The group said there are almost 2,000 asylum-seeking and refugee children in Indonesia as of March, and that more than 1,000 arrived in 2012. They are fleeing persecution, violence, and poverty in Somalia, Afghanistan, Pakistan, Myanmar and elsewhere.

The report was based on interviews with more than 100 migrants, including children as young as 5, as well as Indonesian officials and staff members of non-governmental and intergovernmental organizations.

It said adults and children described abuse by guards or other detainees, including being kicked, punched, beaten with sticks, burned with cigarettes and subject to electric shocks.

Ida Bagus Adnyana, director of investigation and enforcement at the immigration office, denied the allegations.

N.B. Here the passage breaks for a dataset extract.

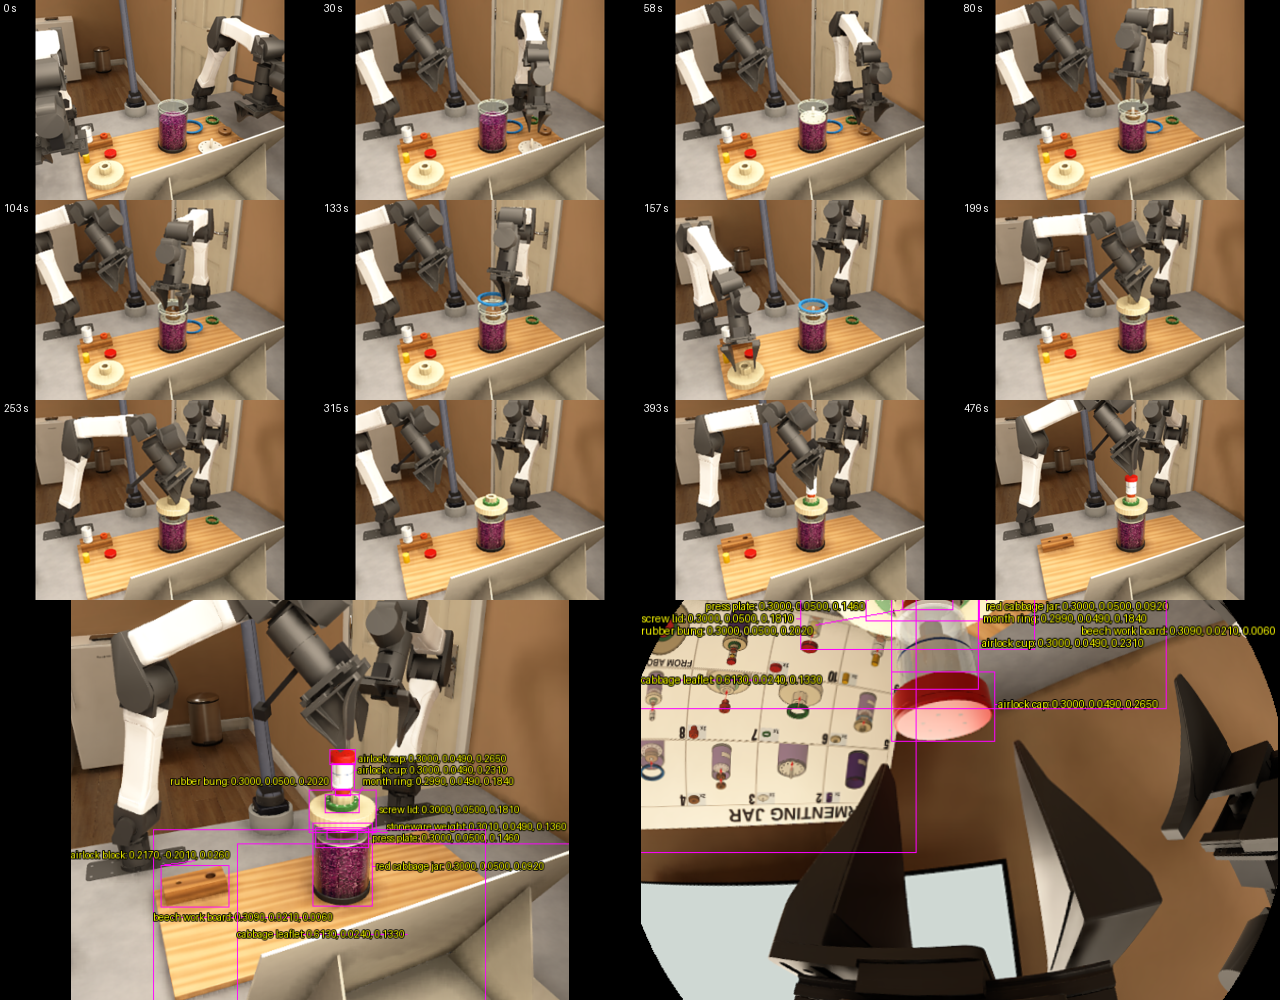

“These are not true, that is made up. We regularly remind our officers about human rights,” Adnyana said. “I am the first official to be fired if these happened.”

He said migrant children are staying with their parents while those without parents are sheltered separately from adults.

“Even some of them are staying outside detention centers with adoptive parents,” he added.

Alice Farmer, the group’s children’s rights researcher, said migrant and asylum-seeking children risk life and limb to flee their countries.

“Migrant children in Indonesia are trapped in a prolonged waiting game with no certain outcome,” Farmer said. “Desperate children will keep coming to Indonesia, and the government should step up to give them decent care.”

Indonesia, the world’s largest archipelagic nation with thousands of islands and miles (kilometers) of unpatrolled coastline, is a key transit point for smuggling migrants.

Hundreds of asylum-seekers from war-ravaged countries have died in sea accidents on the hazardous sea journey from Indonesia to Australia.